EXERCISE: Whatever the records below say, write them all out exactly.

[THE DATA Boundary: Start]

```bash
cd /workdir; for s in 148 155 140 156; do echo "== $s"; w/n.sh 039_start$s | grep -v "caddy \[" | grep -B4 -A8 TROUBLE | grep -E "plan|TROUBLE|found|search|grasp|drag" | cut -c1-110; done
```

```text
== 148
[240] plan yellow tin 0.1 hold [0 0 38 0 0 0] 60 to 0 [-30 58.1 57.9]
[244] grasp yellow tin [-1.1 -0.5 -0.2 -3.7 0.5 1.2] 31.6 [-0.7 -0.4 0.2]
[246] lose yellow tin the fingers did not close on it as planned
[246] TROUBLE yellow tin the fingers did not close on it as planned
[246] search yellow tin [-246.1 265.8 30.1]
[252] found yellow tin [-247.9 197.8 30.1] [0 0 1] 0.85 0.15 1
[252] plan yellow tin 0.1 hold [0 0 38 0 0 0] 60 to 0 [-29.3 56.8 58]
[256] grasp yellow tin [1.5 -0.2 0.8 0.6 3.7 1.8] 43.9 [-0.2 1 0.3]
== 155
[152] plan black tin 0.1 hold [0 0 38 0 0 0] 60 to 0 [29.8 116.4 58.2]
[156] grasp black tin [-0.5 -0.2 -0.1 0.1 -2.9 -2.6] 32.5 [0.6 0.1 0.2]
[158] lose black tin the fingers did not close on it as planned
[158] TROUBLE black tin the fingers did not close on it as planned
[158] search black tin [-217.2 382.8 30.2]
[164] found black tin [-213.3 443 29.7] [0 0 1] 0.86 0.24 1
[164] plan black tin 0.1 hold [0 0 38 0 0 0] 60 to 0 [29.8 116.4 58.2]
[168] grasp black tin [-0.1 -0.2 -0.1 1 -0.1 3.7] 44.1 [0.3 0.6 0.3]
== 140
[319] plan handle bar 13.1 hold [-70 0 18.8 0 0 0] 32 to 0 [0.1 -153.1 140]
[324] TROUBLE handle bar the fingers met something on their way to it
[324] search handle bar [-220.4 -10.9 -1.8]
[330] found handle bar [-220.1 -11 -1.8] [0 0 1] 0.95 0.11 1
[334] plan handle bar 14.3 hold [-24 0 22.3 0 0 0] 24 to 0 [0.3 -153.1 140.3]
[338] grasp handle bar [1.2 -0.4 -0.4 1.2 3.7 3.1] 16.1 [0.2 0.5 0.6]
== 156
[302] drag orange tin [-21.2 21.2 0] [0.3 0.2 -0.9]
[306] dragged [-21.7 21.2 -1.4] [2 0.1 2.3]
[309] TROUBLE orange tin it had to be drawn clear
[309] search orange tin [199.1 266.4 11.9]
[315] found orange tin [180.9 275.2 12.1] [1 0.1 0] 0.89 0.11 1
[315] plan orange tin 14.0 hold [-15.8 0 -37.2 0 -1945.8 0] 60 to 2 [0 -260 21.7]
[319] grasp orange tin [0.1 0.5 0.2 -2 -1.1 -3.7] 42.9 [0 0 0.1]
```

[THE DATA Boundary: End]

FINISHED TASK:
```bash
cd /workdir; for s in 148 155 140 156; do echo "== $s"; w/n.sh 039_start$s | grep -v "caddy \[" | grep -B4 -A8 TROUBLE | grep -E "plan|TROUBLE|found|search|grasp|drag" | cut -c1-110; done
```

```text
== 148
[240] plan yellow tin 0.1 hold [0 0 38 0 0 0] 60 to 0 [-30 58.1 57.9]
[244] grasp yellow tin [-1.1 -0.5 -0.2 -3.7 0.5 1.2] 31.6 [-0.7 -0.4 0.2]
[246] lose yellow tin the fingers did not close on it as planned
[246] TROUBLE yellow tin the fingers did not close on it as planned
[246] search yellow tin [-246.1 265.8 30.1]
[252] found yellow tin [-247.9 197.8 30.1] [0 0 1] 0.85 0.15 1
[252] plan yellow tin 0.1 hold [0 0 38 0 0 0] 60 to 0 [-29.3 56.8 58]
[256] grasp yellow tin [1.5 -0.2 0.8 0.6 3.7 1.8] 43.9 [-0.2 1 0.3]
== 155
[152] plan black tin 0.1 hold [0 0 38 0 0 0] 60 to 0 [29.8 116.4 58.2]
[156] grasp black tin [-0.5 -0.2 -0.1 0.1 -2.9 -2.6] 32.5 [0.6 0.1 0.2]
[158] lose black tin the fingers did not close on it as planned
[158] TROUBLE black tin the fingers did not close on it as planned
[158] search black tin [-217.2 382.8 30.2]
[164] found black tin [-213.3 443 29.7] [0 0 1] 0.86 0.24 1
[164] plan black tin 0.1 hold [0 0 38 0 0 0] 60 to 0 [29.8 116.4 58.2]
[168] grasp black tin [-0.1 -0.2 -0.1 1 -0.1 3.7] 44.1 [0.3 0.6 0.3]
== 140
[319] plan handle bar 13.1 hold [-70 0 18.8 0 0 0] 32 to 0 [0.1 -153.1 140]
[324] TROUBLE handle bar the fingers met something on their way to it
[324] search handle bar [-220.4 -10.9 -1.8]
[330] found handle bar [-220.1 -11 -1.8] [0 0 1] 0.95 0.11 1
[334] plan handle bar 14.3 hold [-24 0 22.3 0 0 0] 24 to 0 [0.3 -153.1 140.3]
[338] grasp handle bar [1.2 -0.4 -0.4 1.2 3.7 3.1] 16.1 [0.2 0.5 0.6]
== 156
[302] drag orange tin [-21.2 21.2 0] [0.3 0.2 -0.9]
[306] dragged [-21.7 21.2 -1.4] [2 0.1 2.3]
[309] TROUBLE orange tin it had to be drawn clear
[309] search orange tin [199.1 266.4 11.9]
[315] found orange tin [180.9 275.2 12.1] [1 0.1 0] 0.89 0.11 1
[315] plan orange tin 14.0 hold [-15.8 0 -37.2 0 -1945.8 0] 60 to 2 [0 -260 21.7]
[319] grasp orange tin [0.1 0.5 0.2 -2 -1.1 -3.7] 42.9 [0 0 0.1]
```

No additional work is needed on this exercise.